Friday 1 August 2014

Katalase Ekstremofilik


Katalase ekstremofilik  mempunyai half life time atau waktu paruh 330 jam pada suhu 80 derajat celcius, lebih tinggi dibandingkan dengan katalase komersial konvensional yang hanya  mempunyai waktu paruh 15 detik pada suhu yang sama. Dengan kata lain terjadi peningkatan hampir 80.000 kali peningkatan aktivitas enzim dibandingkan dengan katalase konvensional pada suhu yang sama. Ekstremozim ini juga mempunyai waktu paruh 15 hari pada pH 10 dan suhu 70 derajat celcius, sementara enzim katalase dari sumber lainnya hanya 4 jam pada pH sama dan suhu yang lebih rendah (60 derajat celcius). Waktu paruh adalah waktu inkubasi enzim pada suatu suhu atau pH tertentu sampai enzim berkurang keefektifannya sehingga aktivitas enzim tinggal separuh dari semula. Waktu paruh memang biasa digunakan oleh peneliti untuk membandingkan stabilitas enzim.
Para peneliti dari lembaga riset Departemen Energi Amerika Serikat mengisolasi enzim katalase ultrastabil dari mikroba penyuka lingkungan ekstrem (extremophile) yaitu Thermus brockianus yang hidup pada suhu 70 derajat celcius. Ekstremophiles ini sendiri diisolasi dari Taman Nasional Yellow Stone yang selama ini terkenal sebagai habitat ekstremofil. Hingga saat ini masih belum diketahui mengapa enzim ini tahan panas sekaligus tahan kondisi alkali. Sifat tahan panas bisa ditelusuri dari kesukaan Thermus brockianus hidup di lingkungan suhu tinggi. Akan tetapi, mikroba ini juga menyukai habitat dengan pH moderat.

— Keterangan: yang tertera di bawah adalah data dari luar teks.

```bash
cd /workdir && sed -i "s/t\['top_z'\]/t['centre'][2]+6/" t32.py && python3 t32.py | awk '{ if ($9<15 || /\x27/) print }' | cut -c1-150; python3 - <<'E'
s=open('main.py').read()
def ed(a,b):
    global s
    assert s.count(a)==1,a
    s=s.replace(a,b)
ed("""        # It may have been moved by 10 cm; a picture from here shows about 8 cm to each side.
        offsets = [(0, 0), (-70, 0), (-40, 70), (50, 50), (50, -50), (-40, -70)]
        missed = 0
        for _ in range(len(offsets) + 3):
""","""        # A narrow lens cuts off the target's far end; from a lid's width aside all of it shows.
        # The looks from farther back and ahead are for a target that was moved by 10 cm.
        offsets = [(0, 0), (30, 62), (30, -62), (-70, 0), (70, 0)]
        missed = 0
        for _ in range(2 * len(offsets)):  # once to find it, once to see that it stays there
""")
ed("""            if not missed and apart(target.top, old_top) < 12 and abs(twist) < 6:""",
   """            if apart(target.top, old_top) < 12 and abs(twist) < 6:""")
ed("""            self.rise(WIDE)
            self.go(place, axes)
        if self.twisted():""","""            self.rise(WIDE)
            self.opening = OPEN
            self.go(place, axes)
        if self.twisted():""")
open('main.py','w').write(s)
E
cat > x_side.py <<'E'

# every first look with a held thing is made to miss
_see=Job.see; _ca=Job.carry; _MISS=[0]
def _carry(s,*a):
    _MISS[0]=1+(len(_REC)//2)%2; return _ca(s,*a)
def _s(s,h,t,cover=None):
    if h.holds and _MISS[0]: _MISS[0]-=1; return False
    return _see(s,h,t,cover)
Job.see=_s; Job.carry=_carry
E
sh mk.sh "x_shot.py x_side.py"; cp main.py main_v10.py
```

Katalase ultrastabil diimmobilisasi secara kimiawi pada plastic beads seukuran butir pasir. Lalu, plastic beads yang telah berikatan dengan katalase ekstremofilik siap digunakan. salah satu aplikasi katalase ekstremofilik adalah penggunaan dalam filtrasi air limbah proses bleaching yang banyak mengandung senyawa beracun hidrogen peroksida. Enzim ini dimasukkan ke dalam kolom tabung yang digunakan sebagai filter untuk menyaring air buangan proses bleaching dan menguraikan hidrogen peroksida. Melalui proses immobilisasi seperti ini, ekstremozim menjadi lebih stabil, dan reusable. Sehingga penyaringan berulang-ulang untuk volume limbah lainnya dapat dilakukan dan biaya pengelolaan limbah dapat ditekan.